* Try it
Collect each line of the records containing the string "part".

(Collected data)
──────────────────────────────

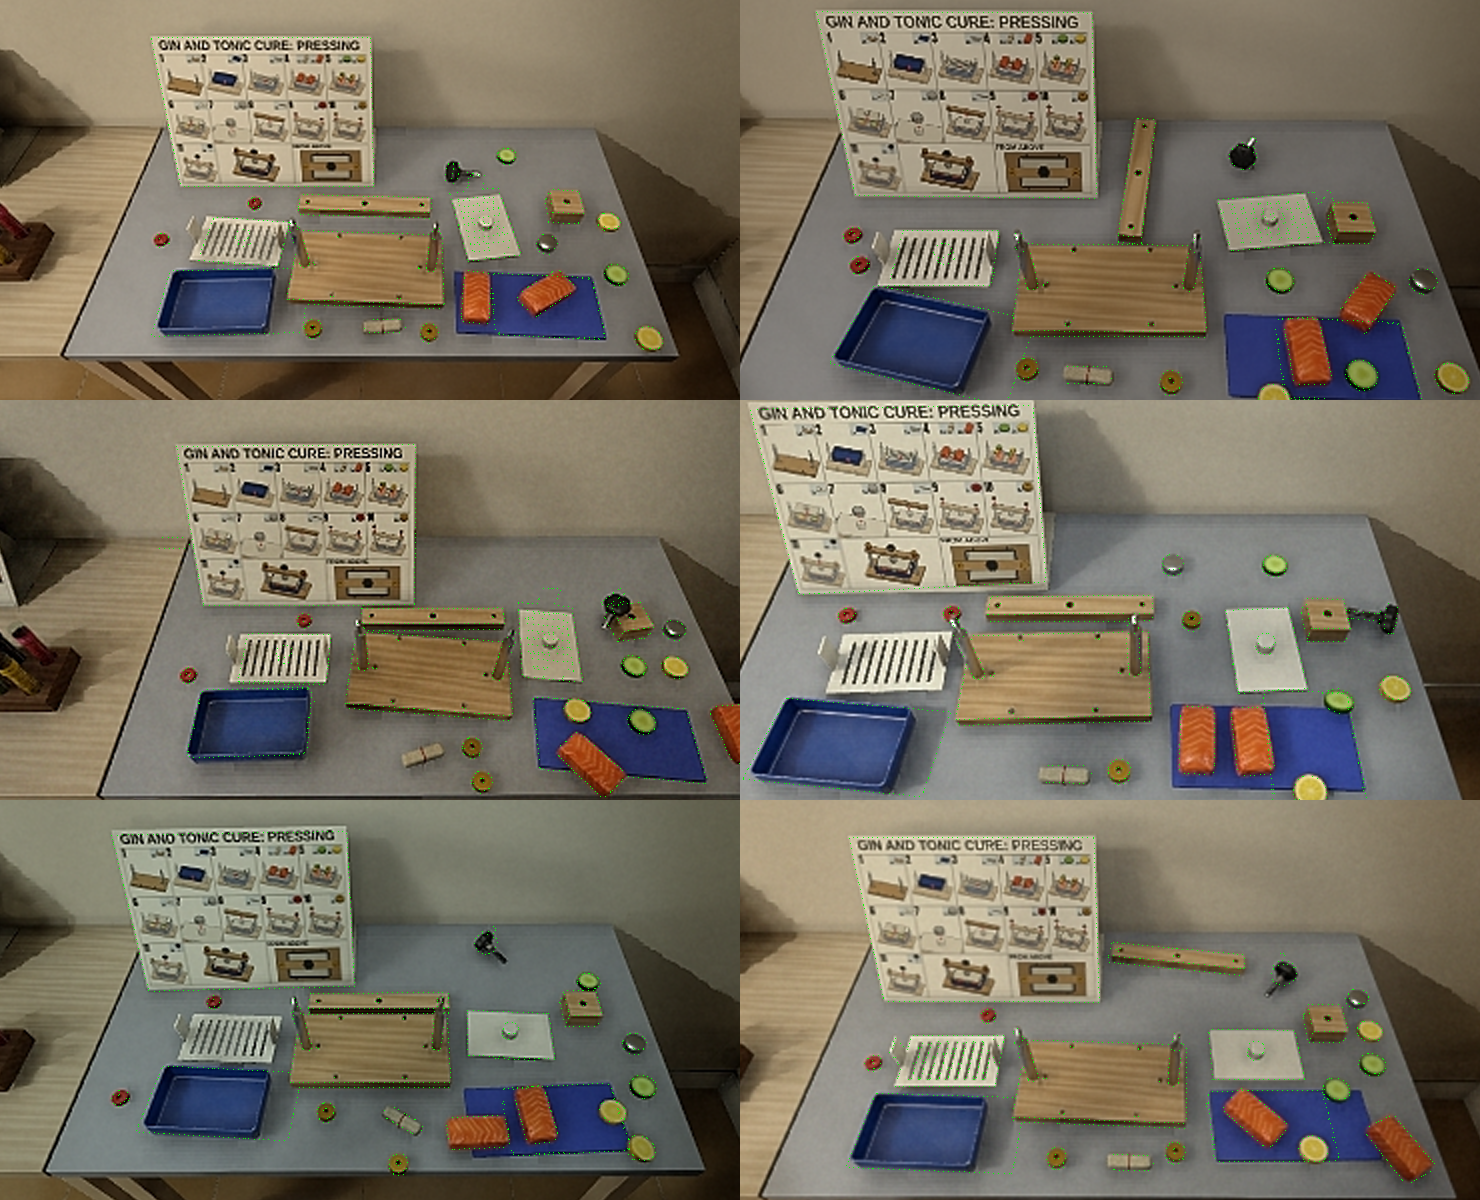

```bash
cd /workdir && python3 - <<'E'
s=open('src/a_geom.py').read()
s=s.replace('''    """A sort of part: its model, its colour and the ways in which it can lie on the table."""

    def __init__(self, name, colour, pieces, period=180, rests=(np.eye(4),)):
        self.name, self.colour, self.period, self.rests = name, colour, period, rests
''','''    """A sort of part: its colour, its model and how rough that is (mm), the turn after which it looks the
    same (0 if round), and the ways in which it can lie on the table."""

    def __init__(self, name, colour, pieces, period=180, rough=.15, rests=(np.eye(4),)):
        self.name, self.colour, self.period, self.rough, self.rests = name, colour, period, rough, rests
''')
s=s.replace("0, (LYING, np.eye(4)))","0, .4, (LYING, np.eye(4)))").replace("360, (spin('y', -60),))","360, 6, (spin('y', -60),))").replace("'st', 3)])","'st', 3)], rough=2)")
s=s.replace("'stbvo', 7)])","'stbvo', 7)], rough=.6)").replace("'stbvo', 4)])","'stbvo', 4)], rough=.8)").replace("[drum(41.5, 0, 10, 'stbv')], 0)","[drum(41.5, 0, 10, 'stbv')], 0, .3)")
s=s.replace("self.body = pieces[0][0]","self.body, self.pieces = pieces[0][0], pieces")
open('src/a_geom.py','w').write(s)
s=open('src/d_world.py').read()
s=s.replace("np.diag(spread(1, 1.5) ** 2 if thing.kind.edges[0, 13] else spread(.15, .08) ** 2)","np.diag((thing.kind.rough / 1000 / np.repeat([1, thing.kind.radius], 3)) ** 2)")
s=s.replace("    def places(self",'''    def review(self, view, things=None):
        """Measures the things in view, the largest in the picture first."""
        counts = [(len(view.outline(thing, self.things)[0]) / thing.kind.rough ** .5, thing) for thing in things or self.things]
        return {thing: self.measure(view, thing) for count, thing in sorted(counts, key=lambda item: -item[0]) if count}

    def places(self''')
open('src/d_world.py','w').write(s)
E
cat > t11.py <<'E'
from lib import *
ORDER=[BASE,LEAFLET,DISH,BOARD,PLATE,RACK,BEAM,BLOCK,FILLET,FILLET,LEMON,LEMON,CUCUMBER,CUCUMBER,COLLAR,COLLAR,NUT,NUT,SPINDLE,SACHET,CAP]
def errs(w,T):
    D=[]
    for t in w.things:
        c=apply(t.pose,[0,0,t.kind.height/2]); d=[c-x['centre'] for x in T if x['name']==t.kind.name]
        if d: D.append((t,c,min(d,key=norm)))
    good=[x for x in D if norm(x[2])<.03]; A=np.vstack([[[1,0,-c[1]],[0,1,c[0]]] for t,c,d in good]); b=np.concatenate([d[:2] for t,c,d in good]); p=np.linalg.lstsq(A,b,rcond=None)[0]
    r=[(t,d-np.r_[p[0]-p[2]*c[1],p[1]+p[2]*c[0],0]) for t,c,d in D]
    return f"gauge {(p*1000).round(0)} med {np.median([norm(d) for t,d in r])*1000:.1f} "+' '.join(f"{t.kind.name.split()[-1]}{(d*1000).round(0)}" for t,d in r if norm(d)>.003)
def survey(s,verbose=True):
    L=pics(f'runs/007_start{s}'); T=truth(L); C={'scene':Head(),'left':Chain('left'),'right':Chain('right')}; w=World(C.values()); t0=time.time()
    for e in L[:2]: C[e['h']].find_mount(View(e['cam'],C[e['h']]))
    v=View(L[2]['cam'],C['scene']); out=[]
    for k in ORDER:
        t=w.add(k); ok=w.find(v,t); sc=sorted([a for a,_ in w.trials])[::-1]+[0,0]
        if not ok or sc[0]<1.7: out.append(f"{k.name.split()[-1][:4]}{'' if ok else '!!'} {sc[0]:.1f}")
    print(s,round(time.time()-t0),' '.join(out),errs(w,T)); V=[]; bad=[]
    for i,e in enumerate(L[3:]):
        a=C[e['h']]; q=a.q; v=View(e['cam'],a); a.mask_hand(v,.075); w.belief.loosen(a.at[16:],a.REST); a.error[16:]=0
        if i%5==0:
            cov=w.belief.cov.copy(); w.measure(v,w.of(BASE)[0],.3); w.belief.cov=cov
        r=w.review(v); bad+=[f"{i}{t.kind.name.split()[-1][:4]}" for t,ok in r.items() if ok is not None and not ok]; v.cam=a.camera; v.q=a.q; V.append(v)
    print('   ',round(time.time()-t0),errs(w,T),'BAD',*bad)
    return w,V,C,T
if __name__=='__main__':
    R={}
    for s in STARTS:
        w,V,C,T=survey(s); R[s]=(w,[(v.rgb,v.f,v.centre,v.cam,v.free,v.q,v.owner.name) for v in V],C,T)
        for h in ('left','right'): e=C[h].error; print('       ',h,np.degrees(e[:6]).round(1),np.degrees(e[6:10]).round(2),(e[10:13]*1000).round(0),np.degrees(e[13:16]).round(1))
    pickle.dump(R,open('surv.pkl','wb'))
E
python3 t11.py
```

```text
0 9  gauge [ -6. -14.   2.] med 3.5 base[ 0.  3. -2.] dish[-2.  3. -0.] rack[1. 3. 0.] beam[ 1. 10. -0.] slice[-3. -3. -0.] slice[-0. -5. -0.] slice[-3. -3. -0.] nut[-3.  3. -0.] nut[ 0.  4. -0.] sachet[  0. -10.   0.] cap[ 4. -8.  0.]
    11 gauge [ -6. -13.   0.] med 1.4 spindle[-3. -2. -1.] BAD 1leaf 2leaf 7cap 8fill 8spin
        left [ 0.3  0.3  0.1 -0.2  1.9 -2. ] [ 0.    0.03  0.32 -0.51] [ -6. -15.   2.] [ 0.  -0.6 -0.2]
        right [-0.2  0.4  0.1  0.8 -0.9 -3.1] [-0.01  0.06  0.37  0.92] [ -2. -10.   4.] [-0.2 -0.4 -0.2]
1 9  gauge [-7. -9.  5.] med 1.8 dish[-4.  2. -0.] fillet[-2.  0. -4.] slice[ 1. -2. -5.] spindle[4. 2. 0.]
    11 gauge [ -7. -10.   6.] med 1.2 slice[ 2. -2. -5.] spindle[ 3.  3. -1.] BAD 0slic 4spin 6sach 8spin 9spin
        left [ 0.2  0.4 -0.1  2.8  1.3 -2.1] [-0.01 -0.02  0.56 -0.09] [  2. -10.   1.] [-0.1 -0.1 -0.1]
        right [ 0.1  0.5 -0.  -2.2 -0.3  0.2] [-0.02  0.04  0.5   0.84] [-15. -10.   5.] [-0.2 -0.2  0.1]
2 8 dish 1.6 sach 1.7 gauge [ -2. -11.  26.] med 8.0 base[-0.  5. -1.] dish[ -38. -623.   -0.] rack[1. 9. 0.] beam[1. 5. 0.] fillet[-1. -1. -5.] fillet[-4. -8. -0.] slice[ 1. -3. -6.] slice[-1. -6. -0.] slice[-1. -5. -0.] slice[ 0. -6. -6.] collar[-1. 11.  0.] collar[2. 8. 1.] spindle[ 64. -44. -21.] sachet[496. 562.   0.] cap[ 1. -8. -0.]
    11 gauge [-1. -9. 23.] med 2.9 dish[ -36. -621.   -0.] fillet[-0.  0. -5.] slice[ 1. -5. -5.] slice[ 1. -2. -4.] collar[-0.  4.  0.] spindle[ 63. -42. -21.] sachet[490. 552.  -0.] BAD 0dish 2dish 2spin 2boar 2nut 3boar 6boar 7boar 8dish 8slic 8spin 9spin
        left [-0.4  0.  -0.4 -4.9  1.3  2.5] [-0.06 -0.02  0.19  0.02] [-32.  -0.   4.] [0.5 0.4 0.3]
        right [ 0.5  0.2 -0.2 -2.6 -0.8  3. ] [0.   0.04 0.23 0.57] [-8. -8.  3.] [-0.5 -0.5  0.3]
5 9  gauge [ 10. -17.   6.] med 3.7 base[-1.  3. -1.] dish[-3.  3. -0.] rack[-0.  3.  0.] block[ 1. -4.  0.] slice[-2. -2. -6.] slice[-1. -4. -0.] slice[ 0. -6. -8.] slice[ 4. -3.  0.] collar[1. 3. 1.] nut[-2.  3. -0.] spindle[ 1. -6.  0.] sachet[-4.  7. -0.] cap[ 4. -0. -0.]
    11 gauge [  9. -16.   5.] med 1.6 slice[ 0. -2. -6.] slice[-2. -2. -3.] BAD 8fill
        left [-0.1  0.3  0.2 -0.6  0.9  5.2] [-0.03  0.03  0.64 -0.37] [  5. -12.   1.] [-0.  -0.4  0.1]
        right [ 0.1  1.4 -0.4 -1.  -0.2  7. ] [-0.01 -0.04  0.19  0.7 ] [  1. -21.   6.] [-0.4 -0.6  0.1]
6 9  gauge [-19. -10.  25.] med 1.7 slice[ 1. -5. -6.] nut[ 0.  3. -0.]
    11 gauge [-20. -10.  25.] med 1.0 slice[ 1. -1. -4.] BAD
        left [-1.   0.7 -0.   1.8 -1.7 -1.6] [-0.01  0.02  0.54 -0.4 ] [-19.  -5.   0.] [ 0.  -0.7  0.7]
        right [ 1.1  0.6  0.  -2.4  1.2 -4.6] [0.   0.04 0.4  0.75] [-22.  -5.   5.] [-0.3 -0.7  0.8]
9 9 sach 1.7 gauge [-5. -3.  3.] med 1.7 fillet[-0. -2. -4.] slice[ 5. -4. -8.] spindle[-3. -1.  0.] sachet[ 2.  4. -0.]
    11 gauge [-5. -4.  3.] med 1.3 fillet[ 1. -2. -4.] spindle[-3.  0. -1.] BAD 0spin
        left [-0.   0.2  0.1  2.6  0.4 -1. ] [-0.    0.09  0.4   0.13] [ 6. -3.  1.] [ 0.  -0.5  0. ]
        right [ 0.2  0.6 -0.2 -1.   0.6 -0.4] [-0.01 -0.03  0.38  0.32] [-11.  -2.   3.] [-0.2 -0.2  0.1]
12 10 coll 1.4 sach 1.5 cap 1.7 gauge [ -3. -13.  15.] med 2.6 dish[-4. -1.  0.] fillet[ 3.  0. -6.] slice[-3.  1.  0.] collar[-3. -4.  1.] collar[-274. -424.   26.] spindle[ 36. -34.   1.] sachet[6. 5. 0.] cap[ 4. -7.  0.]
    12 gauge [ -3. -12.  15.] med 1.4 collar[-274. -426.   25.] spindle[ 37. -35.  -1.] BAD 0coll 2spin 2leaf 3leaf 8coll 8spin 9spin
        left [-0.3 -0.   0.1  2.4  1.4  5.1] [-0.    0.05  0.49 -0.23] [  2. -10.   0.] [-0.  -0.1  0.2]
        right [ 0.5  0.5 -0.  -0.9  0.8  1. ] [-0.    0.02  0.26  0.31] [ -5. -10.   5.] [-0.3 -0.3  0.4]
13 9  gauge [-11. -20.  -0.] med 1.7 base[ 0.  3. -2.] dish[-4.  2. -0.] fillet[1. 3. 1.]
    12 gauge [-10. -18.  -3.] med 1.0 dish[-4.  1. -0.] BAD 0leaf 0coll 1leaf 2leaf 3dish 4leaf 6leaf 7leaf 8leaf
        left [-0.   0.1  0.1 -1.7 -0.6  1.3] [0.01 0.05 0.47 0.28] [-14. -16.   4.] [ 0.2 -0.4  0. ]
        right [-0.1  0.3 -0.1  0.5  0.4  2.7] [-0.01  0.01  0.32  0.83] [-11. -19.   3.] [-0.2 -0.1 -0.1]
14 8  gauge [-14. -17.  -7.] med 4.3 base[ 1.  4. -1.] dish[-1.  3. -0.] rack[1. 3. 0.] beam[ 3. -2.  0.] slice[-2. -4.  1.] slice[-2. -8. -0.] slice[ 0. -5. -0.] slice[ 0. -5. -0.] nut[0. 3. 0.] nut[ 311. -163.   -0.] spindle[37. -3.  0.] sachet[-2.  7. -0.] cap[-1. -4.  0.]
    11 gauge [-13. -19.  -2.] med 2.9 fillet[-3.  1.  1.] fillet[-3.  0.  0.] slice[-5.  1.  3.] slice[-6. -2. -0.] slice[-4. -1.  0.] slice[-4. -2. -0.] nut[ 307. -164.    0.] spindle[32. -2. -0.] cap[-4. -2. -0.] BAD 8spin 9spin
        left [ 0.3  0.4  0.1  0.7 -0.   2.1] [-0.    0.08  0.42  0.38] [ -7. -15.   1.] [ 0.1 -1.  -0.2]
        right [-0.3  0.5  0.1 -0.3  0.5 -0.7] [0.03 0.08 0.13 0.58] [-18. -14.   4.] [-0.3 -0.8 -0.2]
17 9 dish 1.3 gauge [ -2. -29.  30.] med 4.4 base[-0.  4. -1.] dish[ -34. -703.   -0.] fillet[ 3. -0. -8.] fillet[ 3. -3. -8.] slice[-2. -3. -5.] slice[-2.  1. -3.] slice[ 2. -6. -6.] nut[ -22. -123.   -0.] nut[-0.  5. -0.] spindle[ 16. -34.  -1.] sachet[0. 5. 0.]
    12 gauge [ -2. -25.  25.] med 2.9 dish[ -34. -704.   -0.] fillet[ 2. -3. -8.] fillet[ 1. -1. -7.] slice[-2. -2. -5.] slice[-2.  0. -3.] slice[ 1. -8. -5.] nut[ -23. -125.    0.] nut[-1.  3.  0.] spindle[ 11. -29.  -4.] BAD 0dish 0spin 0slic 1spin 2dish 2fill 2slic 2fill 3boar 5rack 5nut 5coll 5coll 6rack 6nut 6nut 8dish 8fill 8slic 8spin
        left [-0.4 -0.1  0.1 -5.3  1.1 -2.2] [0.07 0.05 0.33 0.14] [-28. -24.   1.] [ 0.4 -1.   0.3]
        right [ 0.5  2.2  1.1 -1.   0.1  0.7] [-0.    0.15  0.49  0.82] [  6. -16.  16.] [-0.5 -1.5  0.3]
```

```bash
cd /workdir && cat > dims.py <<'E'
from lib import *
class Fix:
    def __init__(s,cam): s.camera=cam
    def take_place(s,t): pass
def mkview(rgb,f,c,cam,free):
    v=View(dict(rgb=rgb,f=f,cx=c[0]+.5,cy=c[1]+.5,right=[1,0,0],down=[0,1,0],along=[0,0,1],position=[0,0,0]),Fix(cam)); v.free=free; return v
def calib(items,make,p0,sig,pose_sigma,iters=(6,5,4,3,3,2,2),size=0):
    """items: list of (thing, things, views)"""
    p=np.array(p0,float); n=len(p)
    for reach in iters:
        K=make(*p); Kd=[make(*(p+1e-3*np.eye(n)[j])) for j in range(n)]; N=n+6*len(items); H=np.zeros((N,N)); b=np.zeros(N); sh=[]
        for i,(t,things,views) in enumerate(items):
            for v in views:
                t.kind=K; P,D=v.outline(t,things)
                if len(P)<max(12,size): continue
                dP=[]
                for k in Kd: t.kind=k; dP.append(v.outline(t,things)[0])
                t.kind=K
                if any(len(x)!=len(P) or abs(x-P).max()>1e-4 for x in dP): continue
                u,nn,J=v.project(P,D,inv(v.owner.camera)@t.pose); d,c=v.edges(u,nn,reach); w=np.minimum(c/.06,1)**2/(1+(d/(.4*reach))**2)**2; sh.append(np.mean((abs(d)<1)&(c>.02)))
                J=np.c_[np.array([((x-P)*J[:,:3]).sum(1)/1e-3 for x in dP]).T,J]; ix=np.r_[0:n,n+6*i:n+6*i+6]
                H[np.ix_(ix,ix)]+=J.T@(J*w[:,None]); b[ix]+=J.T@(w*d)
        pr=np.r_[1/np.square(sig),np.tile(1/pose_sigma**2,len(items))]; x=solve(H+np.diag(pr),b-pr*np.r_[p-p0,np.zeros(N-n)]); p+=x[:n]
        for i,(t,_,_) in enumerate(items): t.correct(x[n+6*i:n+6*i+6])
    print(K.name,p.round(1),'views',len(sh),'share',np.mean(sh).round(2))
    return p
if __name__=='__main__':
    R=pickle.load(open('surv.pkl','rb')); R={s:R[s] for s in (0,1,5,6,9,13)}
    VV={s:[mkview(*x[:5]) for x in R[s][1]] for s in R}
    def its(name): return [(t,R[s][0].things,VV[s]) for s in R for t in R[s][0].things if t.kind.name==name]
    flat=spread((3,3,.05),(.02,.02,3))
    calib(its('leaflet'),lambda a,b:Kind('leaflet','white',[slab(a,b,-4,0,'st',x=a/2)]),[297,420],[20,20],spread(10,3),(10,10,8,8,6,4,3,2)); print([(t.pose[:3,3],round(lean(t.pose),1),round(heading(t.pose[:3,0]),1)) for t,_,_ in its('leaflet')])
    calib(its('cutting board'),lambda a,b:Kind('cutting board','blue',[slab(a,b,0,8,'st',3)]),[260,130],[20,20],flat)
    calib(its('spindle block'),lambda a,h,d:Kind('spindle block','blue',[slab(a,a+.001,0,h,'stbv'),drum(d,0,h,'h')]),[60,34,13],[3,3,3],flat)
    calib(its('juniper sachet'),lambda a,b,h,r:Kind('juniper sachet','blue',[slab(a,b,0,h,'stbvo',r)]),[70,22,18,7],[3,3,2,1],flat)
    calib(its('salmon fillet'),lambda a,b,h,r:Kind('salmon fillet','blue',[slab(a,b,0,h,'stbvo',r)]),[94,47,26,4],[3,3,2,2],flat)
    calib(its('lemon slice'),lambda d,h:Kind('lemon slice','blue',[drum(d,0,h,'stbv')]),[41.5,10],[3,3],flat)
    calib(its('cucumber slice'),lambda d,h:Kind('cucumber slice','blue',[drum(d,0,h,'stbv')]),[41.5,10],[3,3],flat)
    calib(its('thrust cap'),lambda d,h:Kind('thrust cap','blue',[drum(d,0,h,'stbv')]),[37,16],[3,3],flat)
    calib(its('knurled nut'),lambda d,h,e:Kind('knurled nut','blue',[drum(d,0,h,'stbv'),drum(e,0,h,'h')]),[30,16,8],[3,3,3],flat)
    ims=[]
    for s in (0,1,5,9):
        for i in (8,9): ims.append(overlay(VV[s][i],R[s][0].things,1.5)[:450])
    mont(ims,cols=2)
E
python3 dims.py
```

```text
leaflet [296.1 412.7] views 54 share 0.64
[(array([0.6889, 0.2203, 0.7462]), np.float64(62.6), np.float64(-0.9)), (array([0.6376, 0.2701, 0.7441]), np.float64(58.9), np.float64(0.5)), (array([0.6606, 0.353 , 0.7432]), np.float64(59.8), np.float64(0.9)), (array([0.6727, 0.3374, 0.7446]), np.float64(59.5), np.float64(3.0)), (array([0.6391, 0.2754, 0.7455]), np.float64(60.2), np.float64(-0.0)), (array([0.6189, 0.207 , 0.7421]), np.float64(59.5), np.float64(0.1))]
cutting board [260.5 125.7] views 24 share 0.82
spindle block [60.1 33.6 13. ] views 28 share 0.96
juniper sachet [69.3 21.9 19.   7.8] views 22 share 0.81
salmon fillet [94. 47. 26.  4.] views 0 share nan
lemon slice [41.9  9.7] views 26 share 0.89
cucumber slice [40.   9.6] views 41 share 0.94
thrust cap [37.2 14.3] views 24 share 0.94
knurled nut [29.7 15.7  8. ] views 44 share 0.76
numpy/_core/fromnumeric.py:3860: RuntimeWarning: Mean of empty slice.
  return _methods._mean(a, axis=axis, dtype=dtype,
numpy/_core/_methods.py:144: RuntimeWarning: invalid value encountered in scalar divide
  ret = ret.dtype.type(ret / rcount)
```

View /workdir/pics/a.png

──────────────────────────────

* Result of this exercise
s=s.replace('''    """A sort of part: its model, its colour and the ways in which it can lie on the table."""
''','''    """A sort of part: its colour, its model and how rough that is (mm), the turn after which it looks the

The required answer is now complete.